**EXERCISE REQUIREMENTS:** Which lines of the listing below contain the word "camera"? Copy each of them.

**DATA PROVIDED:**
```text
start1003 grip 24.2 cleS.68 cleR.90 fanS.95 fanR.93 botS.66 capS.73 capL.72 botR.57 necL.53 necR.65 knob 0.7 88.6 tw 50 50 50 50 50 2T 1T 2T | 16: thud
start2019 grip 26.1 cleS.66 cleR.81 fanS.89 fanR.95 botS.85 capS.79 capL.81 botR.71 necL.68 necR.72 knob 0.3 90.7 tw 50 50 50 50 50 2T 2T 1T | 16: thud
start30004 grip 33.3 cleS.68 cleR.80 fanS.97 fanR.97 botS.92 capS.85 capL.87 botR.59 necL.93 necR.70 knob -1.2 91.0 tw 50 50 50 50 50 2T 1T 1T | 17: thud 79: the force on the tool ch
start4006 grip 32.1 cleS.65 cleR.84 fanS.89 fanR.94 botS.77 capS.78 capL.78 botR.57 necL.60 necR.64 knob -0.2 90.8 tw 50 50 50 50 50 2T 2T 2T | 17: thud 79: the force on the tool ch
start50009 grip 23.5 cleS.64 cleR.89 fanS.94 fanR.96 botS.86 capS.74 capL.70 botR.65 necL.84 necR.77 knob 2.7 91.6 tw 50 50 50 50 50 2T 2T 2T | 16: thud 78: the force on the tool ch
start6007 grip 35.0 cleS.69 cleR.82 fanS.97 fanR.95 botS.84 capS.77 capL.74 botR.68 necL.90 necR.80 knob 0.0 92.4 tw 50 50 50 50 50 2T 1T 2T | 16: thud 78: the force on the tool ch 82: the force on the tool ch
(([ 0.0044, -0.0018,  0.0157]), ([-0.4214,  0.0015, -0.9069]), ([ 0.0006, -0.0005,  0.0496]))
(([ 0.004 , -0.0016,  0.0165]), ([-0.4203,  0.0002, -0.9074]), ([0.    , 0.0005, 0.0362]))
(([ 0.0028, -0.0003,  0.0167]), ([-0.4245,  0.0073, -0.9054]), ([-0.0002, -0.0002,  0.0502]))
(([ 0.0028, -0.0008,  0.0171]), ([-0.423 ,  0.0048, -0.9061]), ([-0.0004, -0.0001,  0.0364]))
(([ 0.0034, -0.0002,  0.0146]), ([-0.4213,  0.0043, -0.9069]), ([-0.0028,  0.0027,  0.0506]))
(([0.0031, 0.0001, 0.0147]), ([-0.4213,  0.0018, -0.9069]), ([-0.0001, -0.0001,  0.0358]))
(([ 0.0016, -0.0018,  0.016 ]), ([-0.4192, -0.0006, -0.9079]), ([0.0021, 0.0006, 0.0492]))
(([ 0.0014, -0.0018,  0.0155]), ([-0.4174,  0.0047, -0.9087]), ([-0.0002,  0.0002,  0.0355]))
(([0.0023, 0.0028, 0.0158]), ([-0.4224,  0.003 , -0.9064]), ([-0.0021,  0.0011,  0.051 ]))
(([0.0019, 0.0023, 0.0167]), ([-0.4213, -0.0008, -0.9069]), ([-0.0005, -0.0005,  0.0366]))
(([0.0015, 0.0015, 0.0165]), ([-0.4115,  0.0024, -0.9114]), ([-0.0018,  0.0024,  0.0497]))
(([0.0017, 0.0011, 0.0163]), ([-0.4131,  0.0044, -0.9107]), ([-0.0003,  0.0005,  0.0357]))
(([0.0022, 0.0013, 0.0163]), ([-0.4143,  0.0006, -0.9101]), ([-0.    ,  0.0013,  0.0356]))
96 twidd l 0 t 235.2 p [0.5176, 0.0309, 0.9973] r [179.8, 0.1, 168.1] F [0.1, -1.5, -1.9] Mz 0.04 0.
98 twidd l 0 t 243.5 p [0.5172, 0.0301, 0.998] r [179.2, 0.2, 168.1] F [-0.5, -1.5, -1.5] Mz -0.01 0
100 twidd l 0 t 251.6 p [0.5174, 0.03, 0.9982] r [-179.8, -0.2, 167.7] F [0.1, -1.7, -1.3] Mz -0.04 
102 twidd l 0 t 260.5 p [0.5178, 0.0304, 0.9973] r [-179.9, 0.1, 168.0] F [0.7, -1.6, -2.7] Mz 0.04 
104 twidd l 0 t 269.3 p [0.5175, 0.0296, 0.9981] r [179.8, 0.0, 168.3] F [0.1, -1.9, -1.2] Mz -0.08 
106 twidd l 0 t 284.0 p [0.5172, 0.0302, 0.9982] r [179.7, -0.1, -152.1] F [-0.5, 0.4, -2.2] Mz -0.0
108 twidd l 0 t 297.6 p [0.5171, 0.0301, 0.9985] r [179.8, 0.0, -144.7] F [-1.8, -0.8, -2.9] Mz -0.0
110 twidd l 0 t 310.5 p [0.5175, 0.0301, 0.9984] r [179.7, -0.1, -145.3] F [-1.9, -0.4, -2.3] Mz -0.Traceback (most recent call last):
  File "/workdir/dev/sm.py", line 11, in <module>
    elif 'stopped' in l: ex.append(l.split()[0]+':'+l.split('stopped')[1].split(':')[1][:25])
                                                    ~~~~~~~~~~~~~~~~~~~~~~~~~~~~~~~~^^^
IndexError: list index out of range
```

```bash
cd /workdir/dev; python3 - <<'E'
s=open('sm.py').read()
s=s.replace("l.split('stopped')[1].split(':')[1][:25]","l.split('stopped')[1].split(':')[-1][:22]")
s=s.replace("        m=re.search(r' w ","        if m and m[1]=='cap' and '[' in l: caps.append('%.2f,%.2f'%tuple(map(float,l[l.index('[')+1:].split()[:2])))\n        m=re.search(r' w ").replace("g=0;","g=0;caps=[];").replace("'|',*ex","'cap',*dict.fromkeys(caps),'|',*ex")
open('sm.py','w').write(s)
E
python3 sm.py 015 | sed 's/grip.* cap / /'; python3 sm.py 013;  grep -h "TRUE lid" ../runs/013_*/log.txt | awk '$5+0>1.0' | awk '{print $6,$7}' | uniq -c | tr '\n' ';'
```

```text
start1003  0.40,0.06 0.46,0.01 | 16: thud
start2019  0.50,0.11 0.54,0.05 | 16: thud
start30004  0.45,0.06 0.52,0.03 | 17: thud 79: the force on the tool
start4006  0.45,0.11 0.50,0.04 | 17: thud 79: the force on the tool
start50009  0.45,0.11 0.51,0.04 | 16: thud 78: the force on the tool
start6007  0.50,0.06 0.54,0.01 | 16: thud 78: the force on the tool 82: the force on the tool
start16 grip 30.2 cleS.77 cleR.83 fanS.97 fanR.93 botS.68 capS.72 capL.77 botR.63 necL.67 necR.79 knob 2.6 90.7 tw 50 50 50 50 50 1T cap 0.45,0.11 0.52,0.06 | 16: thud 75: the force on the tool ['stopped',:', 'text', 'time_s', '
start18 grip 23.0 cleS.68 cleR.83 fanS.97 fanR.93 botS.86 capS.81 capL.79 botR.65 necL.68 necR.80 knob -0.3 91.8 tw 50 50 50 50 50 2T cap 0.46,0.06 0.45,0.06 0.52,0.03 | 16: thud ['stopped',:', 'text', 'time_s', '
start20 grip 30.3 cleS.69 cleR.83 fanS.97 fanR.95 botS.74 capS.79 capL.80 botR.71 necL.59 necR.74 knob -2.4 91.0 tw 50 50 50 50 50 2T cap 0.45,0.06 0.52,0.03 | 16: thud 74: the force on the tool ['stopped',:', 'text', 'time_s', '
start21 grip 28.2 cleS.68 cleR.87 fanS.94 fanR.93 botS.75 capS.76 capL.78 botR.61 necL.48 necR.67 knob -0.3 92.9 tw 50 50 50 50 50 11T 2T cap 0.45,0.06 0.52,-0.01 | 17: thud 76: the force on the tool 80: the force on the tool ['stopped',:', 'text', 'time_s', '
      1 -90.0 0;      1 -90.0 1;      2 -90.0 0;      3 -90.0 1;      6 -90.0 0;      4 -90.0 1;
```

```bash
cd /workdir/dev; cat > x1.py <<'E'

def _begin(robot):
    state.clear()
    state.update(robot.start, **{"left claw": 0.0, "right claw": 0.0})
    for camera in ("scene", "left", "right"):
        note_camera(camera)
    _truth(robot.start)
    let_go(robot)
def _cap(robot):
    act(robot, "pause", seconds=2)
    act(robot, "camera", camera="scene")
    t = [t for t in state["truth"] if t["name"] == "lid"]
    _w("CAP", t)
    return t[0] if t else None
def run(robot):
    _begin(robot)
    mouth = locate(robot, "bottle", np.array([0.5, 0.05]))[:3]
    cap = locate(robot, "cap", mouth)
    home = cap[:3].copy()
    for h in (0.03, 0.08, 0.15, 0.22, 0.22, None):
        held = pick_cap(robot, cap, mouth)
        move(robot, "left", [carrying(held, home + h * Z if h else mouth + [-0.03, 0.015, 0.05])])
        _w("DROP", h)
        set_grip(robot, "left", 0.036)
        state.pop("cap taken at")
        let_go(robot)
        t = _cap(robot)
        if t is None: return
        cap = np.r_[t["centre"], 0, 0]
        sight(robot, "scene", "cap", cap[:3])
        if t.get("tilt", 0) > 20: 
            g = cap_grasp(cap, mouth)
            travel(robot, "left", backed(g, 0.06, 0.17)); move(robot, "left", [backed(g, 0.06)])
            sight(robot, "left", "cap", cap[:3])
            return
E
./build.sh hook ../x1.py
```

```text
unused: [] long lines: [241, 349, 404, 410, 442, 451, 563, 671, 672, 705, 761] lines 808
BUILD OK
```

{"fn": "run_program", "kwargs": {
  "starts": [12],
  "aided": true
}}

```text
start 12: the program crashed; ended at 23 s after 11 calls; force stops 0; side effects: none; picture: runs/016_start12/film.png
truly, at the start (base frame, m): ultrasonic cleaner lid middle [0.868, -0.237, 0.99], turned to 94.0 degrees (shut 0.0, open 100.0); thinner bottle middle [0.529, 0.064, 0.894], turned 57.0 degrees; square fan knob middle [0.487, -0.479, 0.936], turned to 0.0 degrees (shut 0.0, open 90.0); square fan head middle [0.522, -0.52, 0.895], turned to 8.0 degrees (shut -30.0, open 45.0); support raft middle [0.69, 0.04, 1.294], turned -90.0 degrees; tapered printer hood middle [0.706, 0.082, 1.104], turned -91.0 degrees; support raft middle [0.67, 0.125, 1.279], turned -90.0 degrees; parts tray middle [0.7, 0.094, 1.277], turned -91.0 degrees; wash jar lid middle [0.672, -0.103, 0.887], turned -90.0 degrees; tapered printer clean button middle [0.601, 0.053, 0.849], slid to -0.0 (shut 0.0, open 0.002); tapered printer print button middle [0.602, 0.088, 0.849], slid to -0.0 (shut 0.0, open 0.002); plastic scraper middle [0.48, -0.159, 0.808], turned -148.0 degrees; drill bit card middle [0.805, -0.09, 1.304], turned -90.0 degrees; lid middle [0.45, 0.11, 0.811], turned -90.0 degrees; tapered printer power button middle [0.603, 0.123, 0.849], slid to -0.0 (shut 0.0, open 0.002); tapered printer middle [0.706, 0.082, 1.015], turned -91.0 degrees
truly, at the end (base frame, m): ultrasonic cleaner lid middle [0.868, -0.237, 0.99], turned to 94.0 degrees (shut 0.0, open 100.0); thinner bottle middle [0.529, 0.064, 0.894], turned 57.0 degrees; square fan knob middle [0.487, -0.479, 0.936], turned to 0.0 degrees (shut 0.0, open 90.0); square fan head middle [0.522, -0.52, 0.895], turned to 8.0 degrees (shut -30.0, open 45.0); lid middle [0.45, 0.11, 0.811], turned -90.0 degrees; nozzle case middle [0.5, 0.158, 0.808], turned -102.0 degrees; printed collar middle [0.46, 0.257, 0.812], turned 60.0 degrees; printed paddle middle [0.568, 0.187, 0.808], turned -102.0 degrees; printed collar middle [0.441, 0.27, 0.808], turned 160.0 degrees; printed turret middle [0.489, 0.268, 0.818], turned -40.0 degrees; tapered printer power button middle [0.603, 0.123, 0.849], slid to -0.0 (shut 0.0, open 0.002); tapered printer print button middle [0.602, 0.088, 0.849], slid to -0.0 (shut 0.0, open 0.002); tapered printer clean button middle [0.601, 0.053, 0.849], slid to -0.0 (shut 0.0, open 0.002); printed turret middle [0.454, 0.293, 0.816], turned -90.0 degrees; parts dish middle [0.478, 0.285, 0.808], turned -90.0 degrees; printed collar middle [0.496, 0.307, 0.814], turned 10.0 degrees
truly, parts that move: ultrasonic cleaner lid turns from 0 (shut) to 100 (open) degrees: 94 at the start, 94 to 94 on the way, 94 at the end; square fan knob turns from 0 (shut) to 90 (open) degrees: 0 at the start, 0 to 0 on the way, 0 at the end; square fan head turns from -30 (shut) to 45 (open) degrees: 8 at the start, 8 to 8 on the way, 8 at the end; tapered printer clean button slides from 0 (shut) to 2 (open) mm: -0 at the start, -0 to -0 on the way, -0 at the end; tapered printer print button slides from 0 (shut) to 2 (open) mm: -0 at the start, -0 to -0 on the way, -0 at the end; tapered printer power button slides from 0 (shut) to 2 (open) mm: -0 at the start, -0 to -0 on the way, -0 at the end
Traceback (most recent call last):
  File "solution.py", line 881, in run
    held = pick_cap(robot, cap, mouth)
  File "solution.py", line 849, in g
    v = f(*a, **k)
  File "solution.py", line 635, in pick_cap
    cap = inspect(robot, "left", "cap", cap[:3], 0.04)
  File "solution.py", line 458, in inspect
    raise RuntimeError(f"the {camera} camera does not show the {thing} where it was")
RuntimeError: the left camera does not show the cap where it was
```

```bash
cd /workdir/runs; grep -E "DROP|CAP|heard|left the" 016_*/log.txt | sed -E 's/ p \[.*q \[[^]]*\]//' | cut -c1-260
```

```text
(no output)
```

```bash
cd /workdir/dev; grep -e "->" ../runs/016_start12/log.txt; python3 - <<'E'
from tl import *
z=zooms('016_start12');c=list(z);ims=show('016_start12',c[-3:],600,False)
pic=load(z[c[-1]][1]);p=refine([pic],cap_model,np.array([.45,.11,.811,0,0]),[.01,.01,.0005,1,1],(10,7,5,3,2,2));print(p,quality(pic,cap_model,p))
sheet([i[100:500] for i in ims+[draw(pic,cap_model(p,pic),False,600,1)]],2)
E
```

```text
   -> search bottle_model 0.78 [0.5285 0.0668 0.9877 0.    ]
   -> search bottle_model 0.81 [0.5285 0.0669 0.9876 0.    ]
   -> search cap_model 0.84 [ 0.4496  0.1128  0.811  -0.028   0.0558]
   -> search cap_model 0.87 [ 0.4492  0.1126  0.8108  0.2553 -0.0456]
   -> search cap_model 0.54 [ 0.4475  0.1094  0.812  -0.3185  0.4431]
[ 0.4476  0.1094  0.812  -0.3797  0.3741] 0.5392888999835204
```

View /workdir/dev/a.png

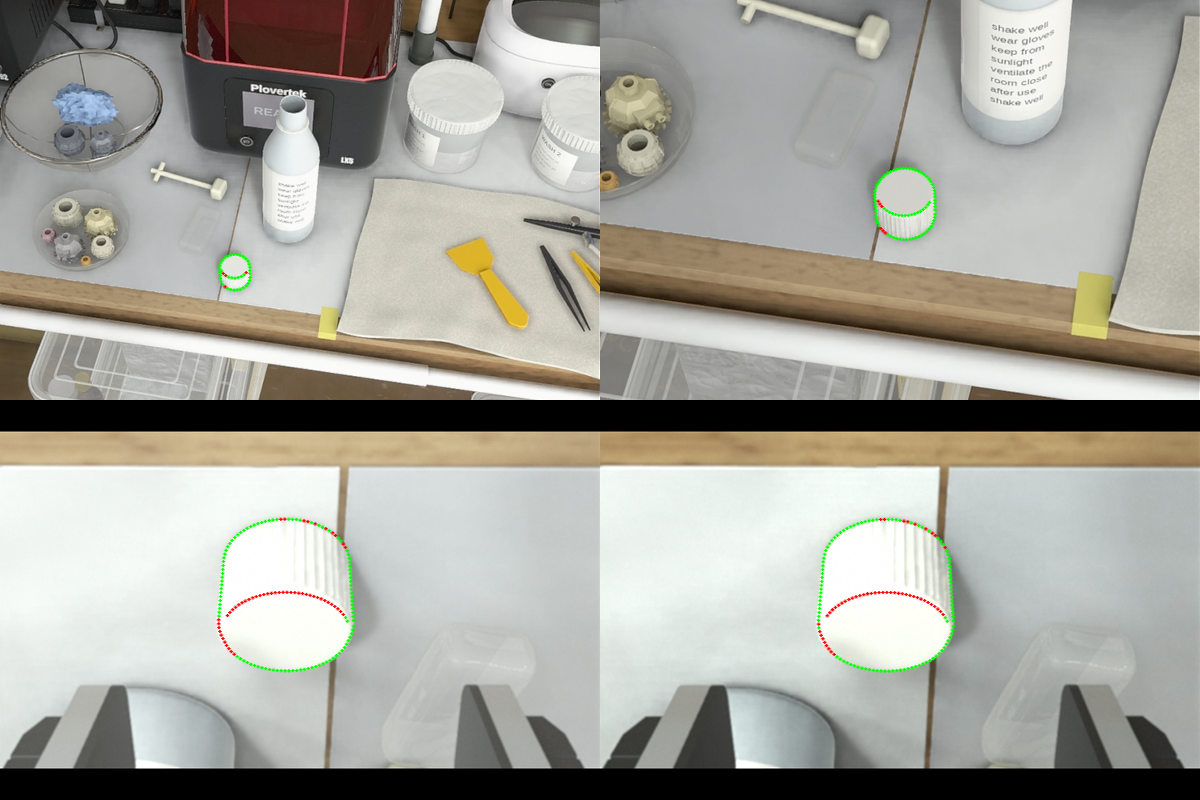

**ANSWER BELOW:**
    for camera in ("scene", "left", "right"):
        note_camera(camera)
    act(robot, "camera", camera="scene")
    raise RuntimeError(f"the {camera} camera does not show the {thing} where it was")
RuntimeError: the left camera does not show the cap where it was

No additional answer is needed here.